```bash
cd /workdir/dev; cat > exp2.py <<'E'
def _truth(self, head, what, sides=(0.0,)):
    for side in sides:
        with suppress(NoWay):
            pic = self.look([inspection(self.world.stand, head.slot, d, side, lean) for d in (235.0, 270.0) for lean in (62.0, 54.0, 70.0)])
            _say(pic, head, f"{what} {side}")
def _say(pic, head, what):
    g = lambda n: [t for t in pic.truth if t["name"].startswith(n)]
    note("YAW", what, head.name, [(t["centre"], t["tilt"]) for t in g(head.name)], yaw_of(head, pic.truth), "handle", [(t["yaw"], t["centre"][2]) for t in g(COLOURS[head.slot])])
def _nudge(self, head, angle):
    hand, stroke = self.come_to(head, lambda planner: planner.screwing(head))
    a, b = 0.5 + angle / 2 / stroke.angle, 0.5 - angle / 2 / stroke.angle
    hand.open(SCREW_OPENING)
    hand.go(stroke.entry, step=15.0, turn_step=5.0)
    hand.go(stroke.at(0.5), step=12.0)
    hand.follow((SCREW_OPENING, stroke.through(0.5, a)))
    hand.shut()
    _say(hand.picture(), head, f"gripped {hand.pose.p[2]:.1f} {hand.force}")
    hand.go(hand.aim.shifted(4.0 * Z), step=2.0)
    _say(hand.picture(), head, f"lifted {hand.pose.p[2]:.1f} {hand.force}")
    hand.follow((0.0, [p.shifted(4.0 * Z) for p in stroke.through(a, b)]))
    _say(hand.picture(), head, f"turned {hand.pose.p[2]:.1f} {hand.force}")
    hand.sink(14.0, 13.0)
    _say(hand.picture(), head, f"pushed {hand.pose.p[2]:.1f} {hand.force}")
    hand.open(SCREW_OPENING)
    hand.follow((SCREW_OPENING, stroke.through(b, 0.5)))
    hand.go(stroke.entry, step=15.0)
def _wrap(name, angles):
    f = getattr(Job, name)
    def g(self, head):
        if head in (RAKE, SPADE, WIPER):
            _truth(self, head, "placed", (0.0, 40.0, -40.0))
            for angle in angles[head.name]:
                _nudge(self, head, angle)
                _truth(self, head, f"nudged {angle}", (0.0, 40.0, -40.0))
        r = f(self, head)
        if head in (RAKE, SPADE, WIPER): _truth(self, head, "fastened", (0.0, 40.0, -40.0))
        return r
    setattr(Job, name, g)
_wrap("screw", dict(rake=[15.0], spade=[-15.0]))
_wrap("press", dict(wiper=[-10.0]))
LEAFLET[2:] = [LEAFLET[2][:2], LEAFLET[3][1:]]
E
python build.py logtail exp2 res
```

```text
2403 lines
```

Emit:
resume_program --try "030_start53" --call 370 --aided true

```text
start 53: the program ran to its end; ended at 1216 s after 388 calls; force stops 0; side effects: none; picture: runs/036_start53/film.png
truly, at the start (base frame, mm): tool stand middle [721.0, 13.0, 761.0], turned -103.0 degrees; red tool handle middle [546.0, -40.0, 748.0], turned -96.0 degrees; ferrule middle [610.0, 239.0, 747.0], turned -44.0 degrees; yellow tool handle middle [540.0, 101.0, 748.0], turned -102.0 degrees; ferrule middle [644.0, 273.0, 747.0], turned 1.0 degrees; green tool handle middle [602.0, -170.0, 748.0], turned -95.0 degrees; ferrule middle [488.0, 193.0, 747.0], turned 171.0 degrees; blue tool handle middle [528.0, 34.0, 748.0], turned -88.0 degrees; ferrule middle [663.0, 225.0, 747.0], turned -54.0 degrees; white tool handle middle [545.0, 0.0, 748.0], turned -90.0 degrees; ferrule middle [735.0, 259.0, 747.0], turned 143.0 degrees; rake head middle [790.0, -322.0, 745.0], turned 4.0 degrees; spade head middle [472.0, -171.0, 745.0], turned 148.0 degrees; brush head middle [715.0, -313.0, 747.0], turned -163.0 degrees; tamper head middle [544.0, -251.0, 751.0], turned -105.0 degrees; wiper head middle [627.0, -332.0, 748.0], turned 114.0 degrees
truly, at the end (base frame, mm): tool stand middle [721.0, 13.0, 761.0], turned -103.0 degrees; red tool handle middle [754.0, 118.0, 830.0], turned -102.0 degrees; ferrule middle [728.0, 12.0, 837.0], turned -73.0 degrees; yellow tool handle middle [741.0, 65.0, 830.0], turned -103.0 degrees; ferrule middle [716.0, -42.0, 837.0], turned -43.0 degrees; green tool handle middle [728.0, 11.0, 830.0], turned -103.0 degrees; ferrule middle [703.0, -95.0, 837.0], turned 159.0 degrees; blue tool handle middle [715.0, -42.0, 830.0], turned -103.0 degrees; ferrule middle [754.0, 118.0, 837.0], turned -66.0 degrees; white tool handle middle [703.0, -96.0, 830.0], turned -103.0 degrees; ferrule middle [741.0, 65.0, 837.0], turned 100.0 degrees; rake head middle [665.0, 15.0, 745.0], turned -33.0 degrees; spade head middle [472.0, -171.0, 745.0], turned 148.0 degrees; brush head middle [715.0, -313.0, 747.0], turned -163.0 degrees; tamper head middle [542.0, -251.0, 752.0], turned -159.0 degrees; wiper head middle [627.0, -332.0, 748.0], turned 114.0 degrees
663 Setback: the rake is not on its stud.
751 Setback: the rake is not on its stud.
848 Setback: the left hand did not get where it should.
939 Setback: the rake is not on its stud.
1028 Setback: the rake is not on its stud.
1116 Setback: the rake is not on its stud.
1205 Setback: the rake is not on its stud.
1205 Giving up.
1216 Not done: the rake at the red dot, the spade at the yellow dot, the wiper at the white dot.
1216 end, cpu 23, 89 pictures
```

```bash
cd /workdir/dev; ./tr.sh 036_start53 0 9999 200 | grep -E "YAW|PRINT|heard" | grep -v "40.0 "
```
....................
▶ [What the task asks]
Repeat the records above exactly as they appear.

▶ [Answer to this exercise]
```bash
cd /workdir/dev; cat > exp2.py <<'E'
def _truth(self, head, what, sides=(0.0,)):
    for side in sides:
        with suppress(NoWay):
            pic = self.look([inspection(self.world.stand, head.slot, d, side, lean) for d in (235.0, 270.0) for lean in (62.0, 54.0, 70.0)])
            _say(pic, head, f"{what} {side}")
def _say(pic, head, what):
    g = lambda n: [t for t in pic.truth if t["name"].startswith(n)]
    note("YAW", what, head.name, [(t["centre"], t["tilt"]) for t in g(head.name)], yaw_of(head, pic.truth), "handle", [(t["yaw"], t["centre"][2]) for t in g(COLOURS[head.slot])])
def _nudge(self, head, angle):
    hand, stroke = self.come_to(head, lambda planner: planner.screwing(head))
    a, b = 0.5 + angle / 2 / stroke.angle, 0.5 - angle / 2 / stroke.angle
    hand.open(SCREW_OPENING)
    hand.go(stroke.entry, step=15.0, turn_step=5.0)
    hand.go(stroke.at(0.5), step=12.0)
    hand.follow((SCREW_OPENING, stroke.through(0.5, a)))
    hand.shut()
    _say(hand.picture(), head, f"gripped {hand.pose.p[2]:.1f} {hand.force}")
    hand.go(hand.aim.shifted(4.0 * Z), step=2.0)
    _say(hand.picture(), head, f"lifted {hand.pose.p[2]:.1f} {hand.force}")
    hand.follow((0.0, [p.shifted(4.0 * Z) for p in stroke.through(a, b)]))
    _say(hand.picture(), head, f"turned {hand.pose.p[2]:.1f} {hand.force}")
    hand.sink(14.0, 13.0)
    _say(hand.picture(), head, f"pushed {hand.pose.p[2]:.1f} {hand.force}")
    hand.open(SCREW_OPENING)
    hand.follow((SCREW_OPENING, stroke.through(b, 0.5)))
    hand.go(stroke.entry, step=15.0)
def _wrap(name, angles):
    f = getattr(Job, name)
    def g(self, head):
        if head in (RAKE, SPADE, WIPER):
            _truth(self, head, "placed", (0.0, 40.0, -40.0))
            for angle in angles[head.name]:
                _nudge(self, head, angle)
                _truth(self, head, f"nudged {angle}", (0.0, 40.0, -40.0))
        r = f(self, head)
        if head in (RAKE, SPADE, WIPER): _truth(self, head, "fastened", (0.0, 40.0, -40.0))
        return r
    setattr(Job, name, g)
_wrap("screw", dict(rake=[15.0], spade=[-15.0]))
_wrap("press", dict(wiper=[-10.0]))
LEAFLET[2:] = [LEAFLET[2][:2], LEAFLET[3][1:]]
E
python build.py logtail exp2 res
```

```text
2403 lines
```

Emit:
resume_program --try "030_start53" --call 370 --aided true

```text
start 53: the program ran to its end; ended at 1216 s after 388 calls; force stops 0; side effects: none; picture: runs/036_start53/film.png
truly, at the start (base frame, mm): tool stand middle [721.0, 13.0, 761.0], turned -103.0 degrees; red tool handle middle [546.0, -40.0, 748.0], turned -96.0 degrees; ferrule middle [610.0, 239.0, 747.0], turned -44.0 degrees; yellow tool handle middle [540.0, 101.0, 748.0], turned -102.0 degrees; ferrule middle [644.0, 273.0, 747.0], turned 1.0 degrees; green tool handle middle [602.0, -170.0, 748.0], turned -95.0 degrees; ferrule middle [488.0, 193.0, 747.0], turned 171.0 degrees; blue tool handle middle [528.0, 34.0, 748.0], turned -88.0 degrees; ferrule middle [663.0, 225.0, 747.0], turned -54.0 degrees; white tool handle middle [545.0, 0.0, 748.0], turned -90.0 degrees; ferrule middle [735.0, 259.0, 747.0], turned 143.0 degrees; rake head middle [790.0, -322.0, 745.0], turned 4.0 degrees; spade head middle [472.0, -171.0, 745.0], turned 148.0 degrees; brush head middle [715.0, -313.0, 747.0], turned -163.0 degrees; tamper head middle [544.0, -251.0, 751.0], turned -105.0 degrees; wiper head middle [627.0, -332.0, 748.0], turned 114.0 degrees
truly, at the end (base frame, mm): tool stand middle [721.0, 13.0, 761.0], turned -103.0 degrees; red tool handle middle [754.0, 118.0, 830.0], turned -102.0 degrees; ferrule middle [728.0, 12.0, 837.0], turned -73.0 degrees; yellow tool handle middle [741.0, 65.0, 830.0], turned -103.0 degrees; ferrule middle [716.0, -42.0, 837.0], turned -43.0 degrees; green tool handle middle [728.0, 11.0, 830.0], turned -103.0 degrees; ferrule middle [703.0, -95.0, 837.0], turned 159.0 degrees; blue tool handle middle [715.0, -42.0, 830.0], turned -103.0 degrees; ferrule middle [754.0, 118.0, 837.0], turned -66.0 degrees; white tool handle middle [703.0, -96.0, 830.0], turned -103.0 degrees; ferrule middle [741.0, 65.0, 837.0], turned 100.0 degrees; rake head middle [665.0, 15.0, 745.0], turned -33.0 degrees; spade head middle [472.0, -171.0, 745.0], turned 148.0 degrees; brush head middle [715.0, -313.0, 747.0], turned -163.0 degrees; tamper head middle [542.0, -251.0, 752.0], turned -159.0 degrees; wiper head middle [627.0, -332.0, 748.0], turned 114.0 degrees
663 Setback: the rake is not on its stud.
751 Setback: the rake is not on its stud.
848 Setback: the left hand did not get where it should.
939 Setback: the rake is not on its stud.
1028 Setback: the rake is not on its stud.
1116 Setback: the rake is not on its stud.
1205 Setback: the rake is not on its stud.
1205 Giving up.
1216 Not done: the rake at the red dot, the spade at the yellow dot, the wiper at the white dot.
1216 end, cpu 23, 89 pictures
```

```bash
cd /workdir/dev; ./tr.sh 036_start53 0 9999 200 | grep -E "YAW|PRINT|heard" | grep -v "40.0 "
```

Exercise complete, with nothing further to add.